- Born: c. 1836 County Sligo, Ireland
- Died: May 25, 1872 (aged 36) Brooklyn, New York, United States
- Place of burial: Cypress Hills National Cemetery
- Allegiance: United States of America
- Branch: United States Army
- Service years: c. 1868–c. 1872
- Rank: Sergeant
- Unit: 8th U.S. Cavalry
- Conflicts: Indian Wars
- Awards: Medal of Honor

= Patrick Golden =

United States Army Medal of Honor recipient (1836–1872)

Patrick Golden (c. 1836 – May 25, 1872) was an Irish-born soldier in the U.S. Army who served with the 8th U.S. Cavalry during the Indian Wars. He was one of 34 men received the Medal of Honor for "bravery in scouts and actions" in several engagements against the Apache Indians in the Arizona Territory from August to October 1868.

==Biography==
A native of County Sligo, Ireland, Patrick Golden emigrated to the United States and eventually enlisted in the U.S. Army in San Francisco, California. He became a member of the 8th U.S. Cavalry and was assigned to frontier duty in the Arizona Territory. From August to October 1868, Golden was part of a small force, one of two companies numbering 50–60 troopers, tasked to protect settlements from Apache war parties. In this 90-day period, Golden and other soldiers frequently faced the Apaches in heavy fighting, especially in ambushes and sniper attacks, during their patrols. At the end of the campaign, Golden was one of 34 soldiers to receive the Medal of Honor for "bravery in scouts and actions against Indians". The men of the regiment were officially issued the award on July 24, 1869, in one of the largest Medal of Honor presentations at the time.

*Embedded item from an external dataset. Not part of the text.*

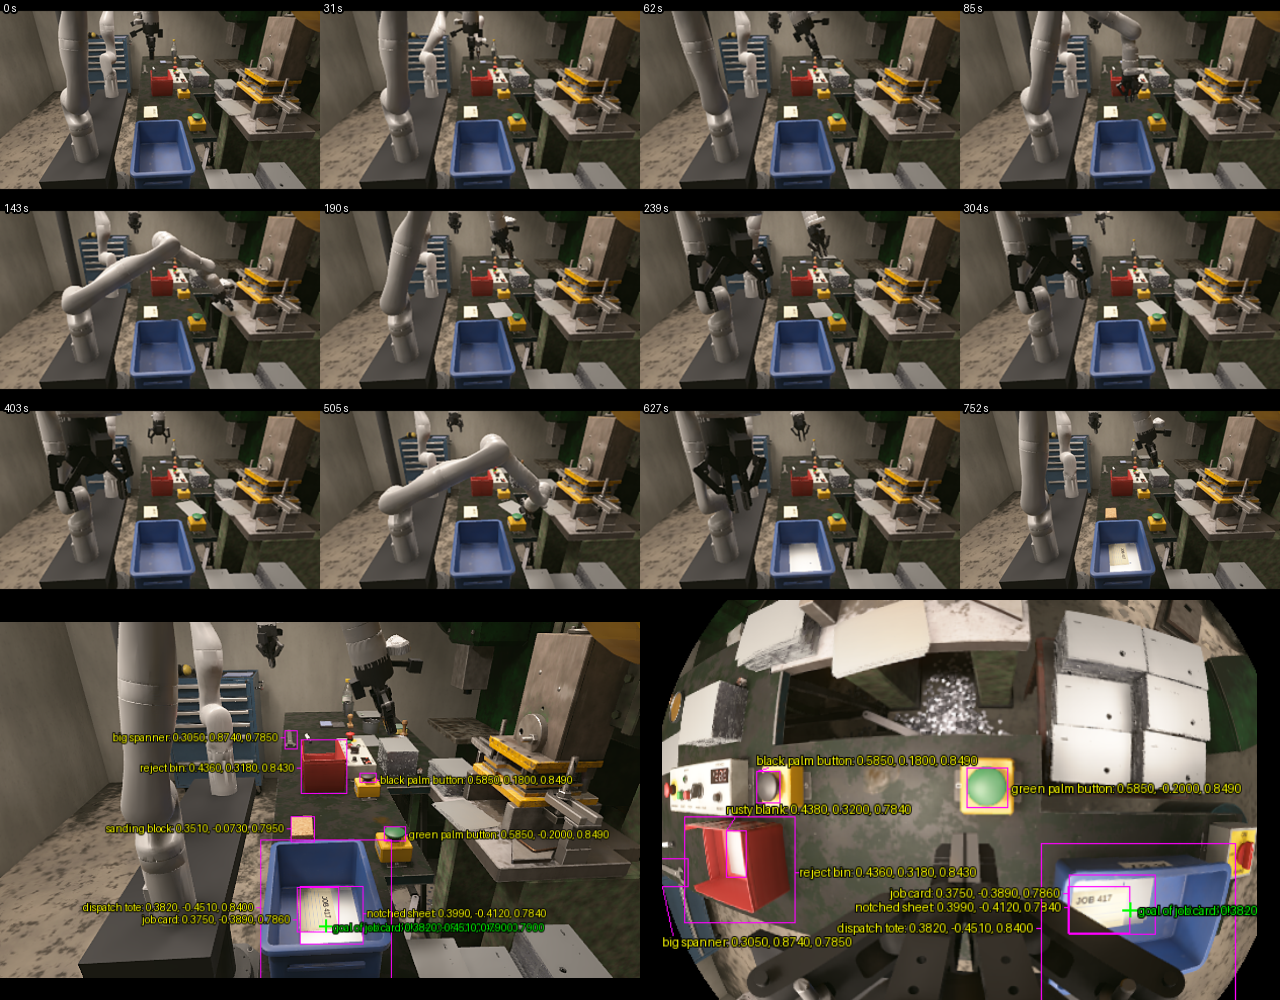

Golden died in Brooklyn, New York on May 25, 1872, at age 36. He was buried in Cypress Hills National Cemetery.

==Medal of Honor citation==
Rank and organization: Sergeant, Company B, 8th U.S. Cavalry. Place and date: Arizona, August to October 1868. Entered service at: ------. Birth: Ireland. Date of issue: 24 July 1869.

Citation:

Bravery in scouts and actions against Indians.